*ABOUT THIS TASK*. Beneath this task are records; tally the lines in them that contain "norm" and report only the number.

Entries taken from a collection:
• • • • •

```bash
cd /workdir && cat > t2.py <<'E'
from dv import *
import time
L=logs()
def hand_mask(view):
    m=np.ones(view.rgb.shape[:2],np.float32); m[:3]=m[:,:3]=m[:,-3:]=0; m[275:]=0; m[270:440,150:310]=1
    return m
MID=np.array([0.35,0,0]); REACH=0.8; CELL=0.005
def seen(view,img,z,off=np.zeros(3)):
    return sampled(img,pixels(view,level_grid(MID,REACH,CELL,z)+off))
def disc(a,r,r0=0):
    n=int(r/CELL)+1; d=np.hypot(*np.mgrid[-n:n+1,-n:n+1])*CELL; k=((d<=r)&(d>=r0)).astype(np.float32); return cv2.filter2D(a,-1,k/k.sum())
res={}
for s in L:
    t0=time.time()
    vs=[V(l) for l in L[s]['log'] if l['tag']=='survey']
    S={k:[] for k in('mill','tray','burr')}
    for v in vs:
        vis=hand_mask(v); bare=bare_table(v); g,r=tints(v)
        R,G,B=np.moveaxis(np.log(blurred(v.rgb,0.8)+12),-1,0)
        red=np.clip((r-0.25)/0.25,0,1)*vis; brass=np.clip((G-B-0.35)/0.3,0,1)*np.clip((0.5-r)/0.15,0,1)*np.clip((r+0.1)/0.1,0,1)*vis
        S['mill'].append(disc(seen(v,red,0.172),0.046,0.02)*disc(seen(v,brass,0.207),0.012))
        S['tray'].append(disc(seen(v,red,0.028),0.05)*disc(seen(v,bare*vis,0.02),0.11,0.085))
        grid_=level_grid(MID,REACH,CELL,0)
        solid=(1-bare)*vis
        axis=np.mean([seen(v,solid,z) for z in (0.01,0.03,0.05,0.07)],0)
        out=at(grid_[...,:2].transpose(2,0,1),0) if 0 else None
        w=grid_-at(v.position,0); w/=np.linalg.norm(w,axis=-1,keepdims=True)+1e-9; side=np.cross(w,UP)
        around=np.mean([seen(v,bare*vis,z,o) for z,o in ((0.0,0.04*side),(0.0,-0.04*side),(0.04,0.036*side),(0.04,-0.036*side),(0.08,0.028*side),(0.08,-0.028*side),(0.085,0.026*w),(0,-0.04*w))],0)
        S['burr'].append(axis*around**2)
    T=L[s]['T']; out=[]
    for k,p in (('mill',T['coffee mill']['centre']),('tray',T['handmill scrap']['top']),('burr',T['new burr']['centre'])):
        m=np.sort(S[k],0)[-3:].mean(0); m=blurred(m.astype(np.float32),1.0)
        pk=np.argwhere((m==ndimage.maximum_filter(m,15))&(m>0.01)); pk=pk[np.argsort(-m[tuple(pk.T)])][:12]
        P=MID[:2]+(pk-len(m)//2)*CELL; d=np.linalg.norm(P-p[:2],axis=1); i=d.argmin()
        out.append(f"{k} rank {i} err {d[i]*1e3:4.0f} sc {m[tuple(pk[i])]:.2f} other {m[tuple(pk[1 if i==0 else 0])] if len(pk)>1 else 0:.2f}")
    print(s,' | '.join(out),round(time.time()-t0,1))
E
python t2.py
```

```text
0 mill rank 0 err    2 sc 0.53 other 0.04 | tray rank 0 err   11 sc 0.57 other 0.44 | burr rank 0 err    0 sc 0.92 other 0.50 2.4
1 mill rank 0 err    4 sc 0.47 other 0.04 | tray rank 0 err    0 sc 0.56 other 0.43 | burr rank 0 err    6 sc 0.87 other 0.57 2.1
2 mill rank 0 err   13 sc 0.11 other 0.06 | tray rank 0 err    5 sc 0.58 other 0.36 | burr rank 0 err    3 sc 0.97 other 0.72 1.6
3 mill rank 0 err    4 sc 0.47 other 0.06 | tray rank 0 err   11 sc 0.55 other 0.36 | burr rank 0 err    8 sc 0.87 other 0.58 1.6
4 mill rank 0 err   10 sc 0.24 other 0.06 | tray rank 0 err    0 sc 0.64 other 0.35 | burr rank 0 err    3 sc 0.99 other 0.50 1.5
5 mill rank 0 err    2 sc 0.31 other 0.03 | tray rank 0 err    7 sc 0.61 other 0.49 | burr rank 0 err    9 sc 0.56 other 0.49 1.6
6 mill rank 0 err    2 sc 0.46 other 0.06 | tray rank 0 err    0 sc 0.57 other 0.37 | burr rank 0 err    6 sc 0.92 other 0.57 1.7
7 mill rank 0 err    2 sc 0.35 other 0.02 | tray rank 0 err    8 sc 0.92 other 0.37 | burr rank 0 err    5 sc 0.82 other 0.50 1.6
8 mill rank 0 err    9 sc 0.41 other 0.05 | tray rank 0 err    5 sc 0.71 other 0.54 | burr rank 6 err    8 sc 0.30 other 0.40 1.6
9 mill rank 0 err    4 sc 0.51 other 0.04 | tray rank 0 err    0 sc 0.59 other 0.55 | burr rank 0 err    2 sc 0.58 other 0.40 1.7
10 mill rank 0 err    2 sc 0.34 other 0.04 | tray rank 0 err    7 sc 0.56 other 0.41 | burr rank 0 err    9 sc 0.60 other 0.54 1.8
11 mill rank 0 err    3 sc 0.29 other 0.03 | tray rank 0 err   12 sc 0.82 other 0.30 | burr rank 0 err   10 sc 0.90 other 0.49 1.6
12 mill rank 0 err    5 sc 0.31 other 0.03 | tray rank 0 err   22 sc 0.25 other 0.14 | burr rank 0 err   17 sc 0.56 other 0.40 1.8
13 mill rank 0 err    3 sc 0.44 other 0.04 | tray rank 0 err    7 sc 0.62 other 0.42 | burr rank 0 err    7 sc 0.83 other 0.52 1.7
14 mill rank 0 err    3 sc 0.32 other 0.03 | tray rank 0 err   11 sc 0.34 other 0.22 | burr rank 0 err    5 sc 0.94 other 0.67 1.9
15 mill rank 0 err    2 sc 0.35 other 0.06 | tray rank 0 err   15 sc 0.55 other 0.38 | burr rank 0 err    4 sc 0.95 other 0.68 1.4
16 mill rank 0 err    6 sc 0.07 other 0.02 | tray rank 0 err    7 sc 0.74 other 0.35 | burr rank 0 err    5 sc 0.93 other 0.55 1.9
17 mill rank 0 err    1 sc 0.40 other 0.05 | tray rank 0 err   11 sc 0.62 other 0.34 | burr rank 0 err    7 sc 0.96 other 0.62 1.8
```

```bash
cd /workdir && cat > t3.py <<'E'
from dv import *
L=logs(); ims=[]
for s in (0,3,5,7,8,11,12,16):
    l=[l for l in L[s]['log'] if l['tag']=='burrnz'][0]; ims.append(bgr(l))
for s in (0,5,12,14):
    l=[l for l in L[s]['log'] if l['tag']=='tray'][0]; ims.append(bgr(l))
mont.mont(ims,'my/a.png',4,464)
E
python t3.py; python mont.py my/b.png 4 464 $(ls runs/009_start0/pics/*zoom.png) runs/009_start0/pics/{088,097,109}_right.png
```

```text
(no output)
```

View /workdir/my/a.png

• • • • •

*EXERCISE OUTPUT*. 2